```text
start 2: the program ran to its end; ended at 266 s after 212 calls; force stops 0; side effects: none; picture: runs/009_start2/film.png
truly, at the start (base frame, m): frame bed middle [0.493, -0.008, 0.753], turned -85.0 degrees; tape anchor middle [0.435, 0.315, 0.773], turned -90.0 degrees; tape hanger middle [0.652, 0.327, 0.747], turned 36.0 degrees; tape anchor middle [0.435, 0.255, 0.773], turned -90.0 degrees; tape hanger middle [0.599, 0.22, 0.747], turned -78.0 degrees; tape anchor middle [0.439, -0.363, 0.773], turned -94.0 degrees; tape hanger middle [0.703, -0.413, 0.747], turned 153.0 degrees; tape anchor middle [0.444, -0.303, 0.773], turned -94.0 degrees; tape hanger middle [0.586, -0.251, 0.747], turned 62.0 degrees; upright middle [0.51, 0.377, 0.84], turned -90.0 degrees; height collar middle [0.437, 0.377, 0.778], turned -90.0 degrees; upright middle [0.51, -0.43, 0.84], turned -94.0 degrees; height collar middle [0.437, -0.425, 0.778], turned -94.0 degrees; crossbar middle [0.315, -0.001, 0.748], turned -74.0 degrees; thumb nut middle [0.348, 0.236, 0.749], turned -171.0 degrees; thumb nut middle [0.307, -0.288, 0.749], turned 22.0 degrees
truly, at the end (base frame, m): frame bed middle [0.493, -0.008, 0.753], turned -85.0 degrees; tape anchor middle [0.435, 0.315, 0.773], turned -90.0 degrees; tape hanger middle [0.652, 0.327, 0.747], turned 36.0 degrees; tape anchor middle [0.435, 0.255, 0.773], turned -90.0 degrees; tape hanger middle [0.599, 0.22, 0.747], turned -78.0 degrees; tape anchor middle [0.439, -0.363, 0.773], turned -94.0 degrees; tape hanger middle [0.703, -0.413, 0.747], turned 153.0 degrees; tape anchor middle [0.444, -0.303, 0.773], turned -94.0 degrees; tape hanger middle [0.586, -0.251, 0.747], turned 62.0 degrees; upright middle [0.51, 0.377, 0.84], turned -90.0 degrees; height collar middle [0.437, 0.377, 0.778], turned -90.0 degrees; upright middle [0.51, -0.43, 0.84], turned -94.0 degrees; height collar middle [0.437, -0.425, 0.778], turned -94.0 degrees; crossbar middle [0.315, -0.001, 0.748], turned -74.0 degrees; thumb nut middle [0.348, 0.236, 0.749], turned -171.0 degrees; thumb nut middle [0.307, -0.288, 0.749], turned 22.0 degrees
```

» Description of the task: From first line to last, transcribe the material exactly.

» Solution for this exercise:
```text
start 2: the program ran to its end; ended at 266 s after 212 calls; force stops 0; side effects: none; picture: runs/009_start2/film.png
truly, at the start (base frame, m): frame bed middle [0.493, -0.008, 0.753], turned -85.0 degrees; tape anchor middle [0.435, 0.315, 0.773], turned -90.0 degrees; tape hanger middle [0.652, 0.327, 0.747], turned 36.0 degrees; tape anchor middle [0.435, 0.255, 0.773], turned -90.0 degrees; tape hanger middle [0.599, 0.22, 0.747], turned -78.0 degrees; tape anchor middle [0.439, -0.363, 0.773], turned -94.0 degrees; tape hanger middle [0.703, -0.413, 0.747], turned 153.0 degrees; tape anchor middle [0.444, -0.303, 0.773], turned -94.0 degrees; tape hanger middle [0.586, -0.251, 0.747], turned 62.0 degrees; upright middle [0.51, 0.377, 0.84], turned -90.0 degrees; height collar middle [0.437, 0.377, 0.778], turned -90.0 degrees; upright middle [0.51, -0.43, 0.84], turned -94.0 degrees; height collar middle [0.437, -0.425, 0.778], turned -94.0 degrees; crossbar middle [0.315, -0.001, 0.748], turned -74.0 degrees; thumb nut middle [0.348, 0.236, 0.749], turned -171.0 degrees; thumb nut middle [0.307, -0.288, 0.749], turned 22.0 degrees
truly, at the end (base frame, m): frame bed middle [0.493, -0.008, 0.753], turned -85.0 degrees; tape anchor middle [0.435, 0.315, 0.773], turned -90.0 degrees; tape hanger middle [0.652, 0.327, 0.747], turned 36.0 degrees; tape anchor middle [0.435, 0.255, 0.773], turned -90.0 degrees; tape hanger middle [0.599, 0.22, 0.747], turned -78.0 degrees; tape anchor middle [0.439, -0.363, 0.773], turned -94.0 degrees; tape hanger middle [0.703, -0.413, 0.747], turned 153.0 degrees; tape anchor middle [0.444, -0.303, 0.773], turned -94.0 degrees; tape hanger middle [0.586, -0.251, 0.747], turned 62.0 degrees; upright middle [0.51, 0.377, 0.84], turned -90.0 degrees; height collar middle [0.437, 0.377, 0.778], turned -90.0 degrees; upright middle [0.51, -0.43, 0.84], turned -94.0 degrees; height collar middle [0.437, -0.425, 0.778], turned -94.0 degrees; crossbar middle [0.315, -0.001, 0.748], turned -74.0 degrees; thumb nut middle [0.348, 0.236, 0.749], turned -171.0 degrees; thumb nut middle [0.307, -0.288, 0.749], turned 22.0 degrees
```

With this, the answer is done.